About 9 months ago, I parted ways with all things toxic in my life including possessions, people, meetings and anything else that was perpetuating these life patterns of pain. I then had a baseline to start with and I reached out to God and said to please heal me from within. There are many drugs out there both legal and illegal that have been produced to bring about less pain. All of them on some level simply suppress the body’s own ability to heal. I went down that path for the first few years of this pain and got nowhere other than more angry in life and seeking out worldly things to cope with a miserable existence.
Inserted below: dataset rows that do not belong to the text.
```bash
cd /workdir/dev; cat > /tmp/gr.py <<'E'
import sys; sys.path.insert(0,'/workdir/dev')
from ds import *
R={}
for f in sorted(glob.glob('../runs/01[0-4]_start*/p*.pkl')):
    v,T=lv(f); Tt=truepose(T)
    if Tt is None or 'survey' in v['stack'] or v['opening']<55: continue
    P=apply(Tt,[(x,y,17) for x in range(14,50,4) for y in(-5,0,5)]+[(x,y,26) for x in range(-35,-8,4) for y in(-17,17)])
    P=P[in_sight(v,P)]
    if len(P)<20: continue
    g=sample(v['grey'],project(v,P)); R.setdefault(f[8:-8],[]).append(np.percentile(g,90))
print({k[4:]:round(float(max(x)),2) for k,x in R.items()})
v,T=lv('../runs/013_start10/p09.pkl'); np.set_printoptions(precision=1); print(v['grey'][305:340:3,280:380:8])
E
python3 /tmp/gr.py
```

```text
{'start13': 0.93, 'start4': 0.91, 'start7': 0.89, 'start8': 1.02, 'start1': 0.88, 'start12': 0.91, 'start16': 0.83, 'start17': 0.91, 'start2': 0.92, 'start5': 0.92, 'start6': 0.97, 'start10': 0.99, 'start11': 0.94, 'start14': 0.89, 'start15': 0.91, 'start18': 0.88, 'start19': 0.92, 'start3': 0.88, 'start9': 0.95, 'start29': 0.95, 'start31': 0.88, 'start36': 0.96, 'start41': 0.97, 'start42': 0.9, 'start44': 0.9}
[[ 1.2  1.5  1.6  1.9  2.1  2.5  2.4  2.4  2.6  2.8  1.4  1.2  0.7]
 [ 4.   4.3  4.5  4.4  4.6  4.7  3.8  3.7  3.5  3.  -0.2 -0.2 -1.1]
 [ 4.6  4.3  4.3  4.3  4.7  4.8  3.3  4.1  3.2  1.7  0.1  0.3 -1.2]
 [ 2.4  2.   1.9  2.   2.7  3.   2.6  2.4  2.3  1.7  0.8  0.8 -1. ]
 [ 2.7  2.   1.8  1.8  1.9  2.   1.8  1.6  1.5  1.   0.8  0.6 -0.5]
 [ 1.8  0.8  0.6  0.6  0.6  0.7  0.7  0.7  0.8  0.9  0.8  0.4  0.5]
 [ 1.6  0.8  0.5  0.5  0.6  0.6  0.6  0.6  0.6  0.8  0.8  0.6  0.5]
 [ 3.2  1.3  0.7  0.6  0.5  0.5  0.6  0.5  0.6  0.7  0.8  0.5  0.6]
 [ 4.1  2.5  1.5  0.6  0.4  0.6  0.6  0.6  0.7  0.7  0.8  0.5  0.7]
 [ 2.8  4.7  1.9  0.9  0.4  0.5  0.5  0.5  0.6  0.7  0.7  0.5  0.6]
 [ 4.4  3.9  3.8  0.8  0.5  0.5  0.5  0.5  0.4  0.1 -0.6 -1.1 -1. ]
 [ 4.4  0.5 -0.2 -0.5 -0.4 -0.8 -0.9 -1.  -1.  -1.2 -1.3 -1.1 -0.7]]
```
In the past 9 months, I have worked on my spiritual presence here. I pray throughout the day to live in my higher self and to serve a higher existence. I seek God to run my thoughts, words, and actions. I meditate at least 30 minutes in silence once a day. I spend between 30 and 45 minutes every day stating positive mantras. I listen to a spiritual message each morning for 20 minutes to start off my day. And I end my day with writing 9 different things to be grateful for to God in that given day. With all that work, my life has gotten better. First mentally. I noticed my thinking became more positive. My words became more positive. Life seemed a little less negative and clouded. And the more days that I continued to do all these actions, I noticed the depression and anxiety lessened as well. I added in bi-weekly acupuncture, polarity and reiki, and weekly therapy sessions and eliminated all chemical medications and caffeine in the process.
I have started to get some slight relief in my physical pain on many days. I believe that the more I continue my path of healing in the order I got sick, I will get better. I realized I decline first spiritually, then mentally, then emotionally, and finally physically. My healing has been in that same order. I had to work on the spiritual unrest from my childhood first and all the things. I followed on with that throughout my life. Then, I worked on my mental thought process through the mantras and therapy. Thought that and other positive actions, I found emotional healing taking place.
It’s just a matter of time with God at the center now for my life and my healing that the physical relief will come. In the meantime, all I have is today, one day at a time, and I will live it with having God at the helm guiding me on how to be the most loving, spiritual being that I can be in this lifetime.